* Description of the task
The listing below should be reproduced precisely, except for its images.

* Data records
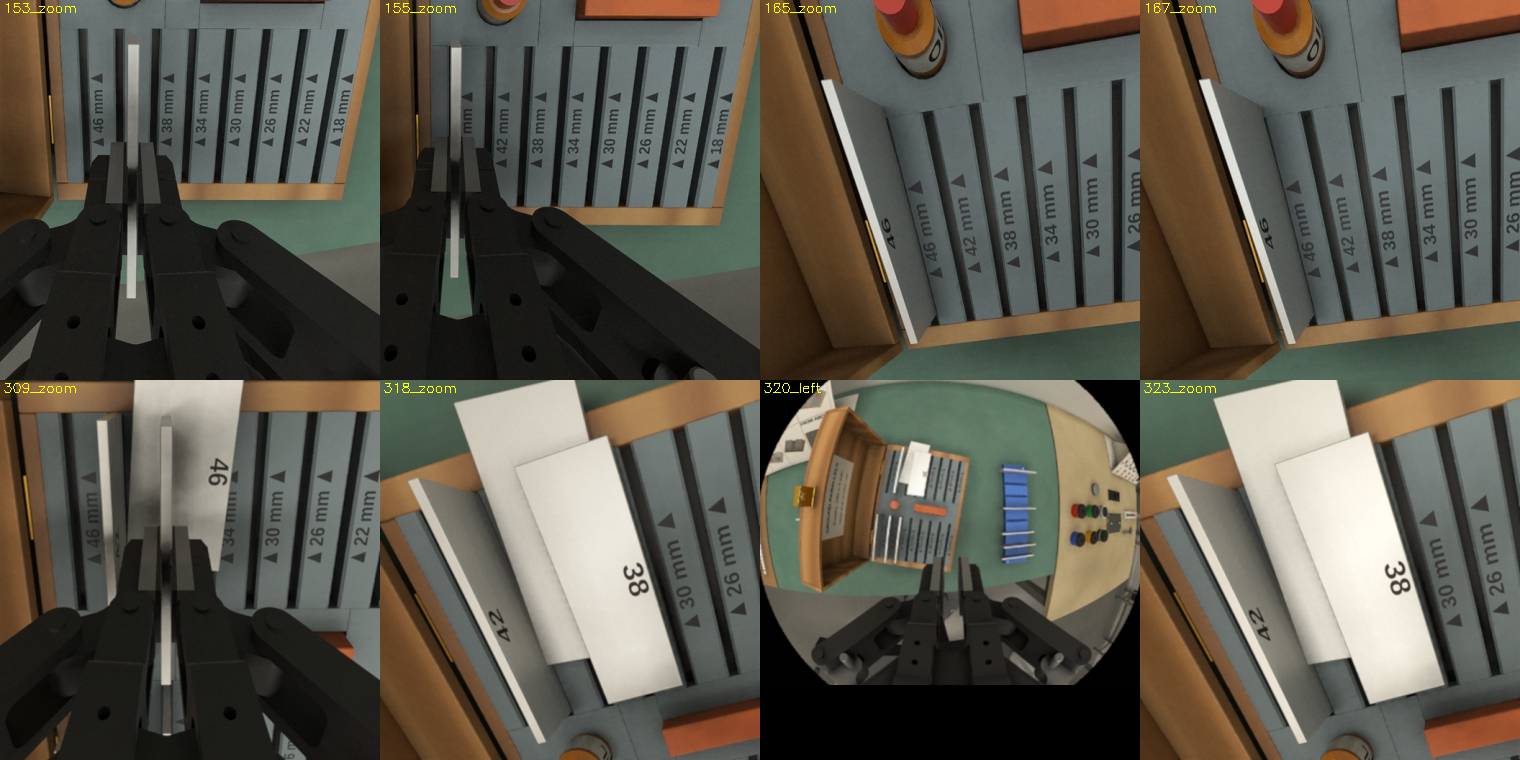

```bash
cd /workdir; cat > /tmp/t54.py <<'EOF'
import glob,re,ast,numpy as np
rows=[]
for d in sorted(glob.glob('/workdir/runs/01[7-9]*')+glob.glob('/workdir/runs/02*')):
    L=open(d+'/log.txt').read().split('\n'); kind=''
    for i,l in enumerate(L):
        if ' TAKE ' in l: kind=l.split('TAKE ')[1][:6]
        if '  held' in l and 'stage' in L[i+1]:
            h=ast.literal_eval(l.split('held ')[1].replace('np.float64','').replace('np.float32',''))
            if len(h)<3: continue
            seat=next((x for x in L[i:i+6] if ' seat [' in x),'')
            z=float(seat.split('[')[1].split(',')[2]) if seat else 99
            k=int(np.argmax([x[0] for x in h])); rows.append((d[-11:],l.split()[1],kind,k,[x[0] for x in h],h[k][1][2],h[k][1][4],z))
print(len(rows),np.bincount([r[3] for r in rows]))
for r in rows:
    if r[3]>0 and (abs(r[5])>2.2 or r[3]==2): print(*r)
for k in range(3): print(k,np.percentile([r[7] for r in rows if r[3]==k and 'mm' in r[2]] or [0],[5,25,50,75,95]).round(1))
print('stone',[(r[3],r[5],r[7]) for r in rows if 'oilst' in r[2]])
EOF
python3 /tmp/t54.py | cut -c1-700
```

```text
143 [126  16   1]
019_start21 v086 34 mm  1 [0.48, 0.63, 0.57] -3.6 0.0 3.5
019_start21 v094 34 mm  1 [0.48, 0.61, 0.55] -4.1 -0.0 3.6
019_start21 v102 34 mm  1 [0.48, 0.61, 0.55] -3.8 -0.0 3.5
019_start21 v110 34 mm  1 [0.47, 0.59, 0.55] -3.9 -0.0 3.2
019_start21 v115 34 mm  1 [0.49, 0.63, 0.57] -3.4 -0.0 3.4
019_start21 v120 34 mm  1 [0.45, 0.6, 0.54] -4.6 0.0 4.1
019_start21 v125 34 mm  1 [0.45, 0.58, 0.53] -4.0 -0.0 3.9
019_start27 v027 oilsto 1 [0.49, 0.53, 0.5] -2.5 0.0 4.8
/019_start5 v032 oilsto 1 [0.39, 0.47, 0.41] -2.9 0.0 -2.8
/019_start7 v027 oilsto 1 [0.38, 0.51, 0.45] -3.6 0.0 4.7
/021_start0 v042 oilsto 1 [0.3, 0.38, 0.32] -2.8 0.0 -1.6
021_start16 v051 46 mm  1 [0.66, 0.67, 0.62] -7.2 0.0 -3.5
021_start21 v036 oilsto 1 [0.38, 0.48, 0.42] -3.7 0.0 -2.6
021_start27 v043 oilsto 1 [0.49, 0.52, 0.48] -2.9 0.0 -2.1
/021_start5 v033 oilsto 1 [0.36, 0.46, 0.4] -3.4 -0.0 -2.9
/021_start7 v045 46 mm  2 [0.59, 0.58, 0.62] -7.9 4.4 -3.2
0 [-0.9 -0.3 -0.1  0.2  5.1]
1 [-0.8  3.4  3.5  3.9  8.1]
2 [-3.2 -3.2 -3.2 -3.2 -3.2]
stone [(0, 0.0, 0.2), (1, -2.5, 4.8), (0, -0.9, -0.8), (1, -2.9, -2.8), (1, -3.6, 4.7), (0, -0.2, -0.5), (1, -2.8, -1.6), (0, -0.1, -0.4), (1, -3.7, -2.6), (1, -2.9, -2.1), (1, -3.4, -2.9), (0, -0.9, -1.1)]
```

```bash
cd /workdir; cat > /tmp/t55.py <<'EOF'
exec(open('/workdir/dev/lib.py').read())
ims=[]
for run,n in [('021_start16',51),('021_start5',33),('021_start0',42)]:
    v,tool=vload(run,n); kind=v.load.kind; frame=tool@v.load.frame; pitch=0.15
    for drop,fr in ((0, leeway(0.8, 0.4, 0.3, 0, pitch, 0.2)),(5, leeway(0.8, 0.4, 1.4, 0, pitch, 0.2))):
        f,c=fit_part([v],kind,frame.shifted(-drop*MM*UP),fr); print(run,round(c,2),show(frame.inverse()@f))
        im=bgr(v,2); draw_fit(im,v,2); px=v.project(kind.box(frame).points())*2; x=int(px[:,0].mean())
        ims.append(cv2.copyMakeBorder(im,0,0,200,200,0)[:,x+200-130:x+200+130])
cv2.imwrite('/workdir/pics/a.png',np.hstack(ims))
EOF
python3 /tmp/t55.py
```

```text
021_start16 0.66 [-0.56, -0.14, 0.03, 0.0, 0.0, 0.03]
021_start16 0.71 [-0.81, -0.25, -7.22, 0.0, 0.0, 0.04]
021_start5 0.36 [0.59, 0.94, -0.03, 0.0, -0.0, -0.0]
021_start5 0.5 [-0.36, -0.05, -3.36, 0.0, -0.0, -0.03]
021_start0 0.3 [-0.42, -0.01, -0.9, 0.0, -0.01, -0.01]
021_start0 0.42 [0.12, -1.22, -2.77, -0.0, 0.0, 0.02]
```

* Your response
```bash
cd /workdir; cat > /tmp/t54.py <<'EOF'
import glob,re,ast,numpy as np
rows=[]
for d in sorted(glob.glob('/workdir/runs/01[7-9]*')+glob.glob('/workdir/runs/02*')):
    L=open(d+'/log.txt').read().split('\n'); kind=''
    for i,l in enumerate(L):
        if ' TAKE ' in l: kind=l.split('TAKE ')[1][:6]
        if '  held' in l and 'stage' in L[i+1]:
            h=ast.literal_eval(l.split('held ')[1].replace('np.float64','').replace('np.float32',''))
            if len(h)<3: continue
            seat=next((x for x in L[i:i+6] if ' seat [' in x),'')
            z=float(seat.split('[')[1].split(',')[2]) if seat else 99
            k=int(np.argmax([x[0] for x in h])); rows.append((d[-11:],l.split()[1],kind,k,[x[0] for x in h],h[k][1][2],h[k][1][4],z))
print(len(rows),np.bincount([r[3] for r in rows]))
for r in rows:
    if r[3]>0 and (abs(r[5])>2.2 or r[3]==2): print(*r)
for k in range(3): print(k,np.percentile([r[7] for r in rows if r[3]==k and 'mm' in r[2]] or [0],[5,25,50,75,95]).round(1))
print('stone',[(r[3],r[5],r[7]) for r in rows if 'oilst' in r[2]])
EOF
python3 /tmp/t54.py | cut -c1-700
```

```text
143 [126  16   1]
019_start21 v086 34 mm  1 [0.48, 0.63, 0.57] -3.6 0.0 3.5
019_start21 v094 34 mm  1 [0.48, 0.61, 0.55] -4.1 -0.0 3.6
019_start21 v102 34 mm  1 [0.48, 0.61, 0.55] -3.8 -0.0 3.5
019_start21 v110 34 mm  1 [0.47, 0.59, 0.55] -3.9 -0.0 3.2
019_start21 v115 34 mm  1 [0.49, 0.63, 0.57] -3.4 -0.0 3.4
019_start21 v120 34 mm  1 [0.45, 0.6, 0.54] -4.6 0.0 4.1
019_start21 v125 34 mm  1 [0.45, 0.58, 0.53] -4.0 -0.0 3.9
019_start27 v027 oilsto 1 [0.49, 0.53, 0.5] -2.5 0.0 4.8
/019_start5 v032 oilsto 1 [0.39, 0.47, 0.41] -2.9 0.0 -2.8
/019_start7 v027 oilsto 1 [0.38, 0.51, 0.45] -3.6 0.0 4.7
/021_start0 v042 oilsto 1 [0.3, 0.38, 0.32] -2.8 0.0 -1.6
021_start16 v051 46 mm  1 [0.66, 0.67, 0.62] -7.2 0.0 -3.5
021_start21 v036 oilsto 1 [0.38, 0.48, 0.42] -3.7 0.0 -2.6
021_start27 v043 oilsto 1 [0.49, 0.52, 0.48] -2.9 0.0 -2.1
/021_start5 v033 oilsto 1 [0.36, 0.46, 0.4] -3.4 -0.0 -2.9
/021_start7 v045 46 mm  2 [0.59, 0.58, 0.62] -7.9 4.4 -3.2
0 [-0.9 -0.3 -0.1  0.2  5.1]
1 [-0.8  3.4  3.5  3.9  8.1]
2 [-3.2 -3.2 -3.2 -3.2 -3.2]
stone [(0, 0.0, 0.2), (1, -2.5, 4.8), (0, -0.9, -0.8), (1, -2.9, -2.8), (1, -3.6, 4.7), (0, -0.2, -0.5), (1, -2.8, -1.6), (0, -0.1, -0.4), (1, -3.7, -2.6), (1, -2.9, -2.1), (1, -3.4, -2.9), (0, -0.9, -1.1)]
```

```bash
cd /workdir; cat > /tmp/t55.py <<'EOF'
exec(open('/workdir/dev/lib.py').read())
ims=[]
for run,n in [('021_start16',51),('021_start5',33),('021_start0',42)]:
    v,tool=vload(run,n); kind=v.load.kind; frame=tool@v.load.frame; pitch=0.15
    for drop,fr in ((0, leeway(0.8, 0.4, 0.3, 0, pitch, 0.2)),(5, leeway(0.8, 0.4, 1.4, 0, pitch, 0.2))):
        f,c=fit_part([v],kind,frame.shifted(-drop*MM*UP),fr); print(run,round(c,2),show(frame.inverse()@f))
        im=bgr(v,2); draw_fit(im,v,2); px=v.project(kind.box(frame).points())*2; x=int(px[:,0].mean())
        ims.append(cv2.copyMakeBorder(im,0,0,200,200,0)[:,x+200-130:x+200+130])
cv2.imwrite('/workdir/pics/a.png',np.hstack(ims))
EOF
python3 /tmp/t55.py
```

```text
021_start16 0.66 [-0.56, -0.14, 0.03, 0.0, 0.0, 0.03]
021_start16 0.71 [-0.81, -0.25, -7.22, 0.0, 0.0, 0.04]
021_start5 0.36 [0.59, 0.94, -0.03, 0.0, -0.0, -0.0]
021_start5 0.5 [-0.36, -0.05, -3.36, 0.0, -0.0, -0.03]
021_start0 0.3 [-0.42, -0.01, -0.9, 0.0, -0.01, -0.01]
021_start0 0.42 [0.12, -1.22, -2.77, -0.0, 0.0, 0.02]
```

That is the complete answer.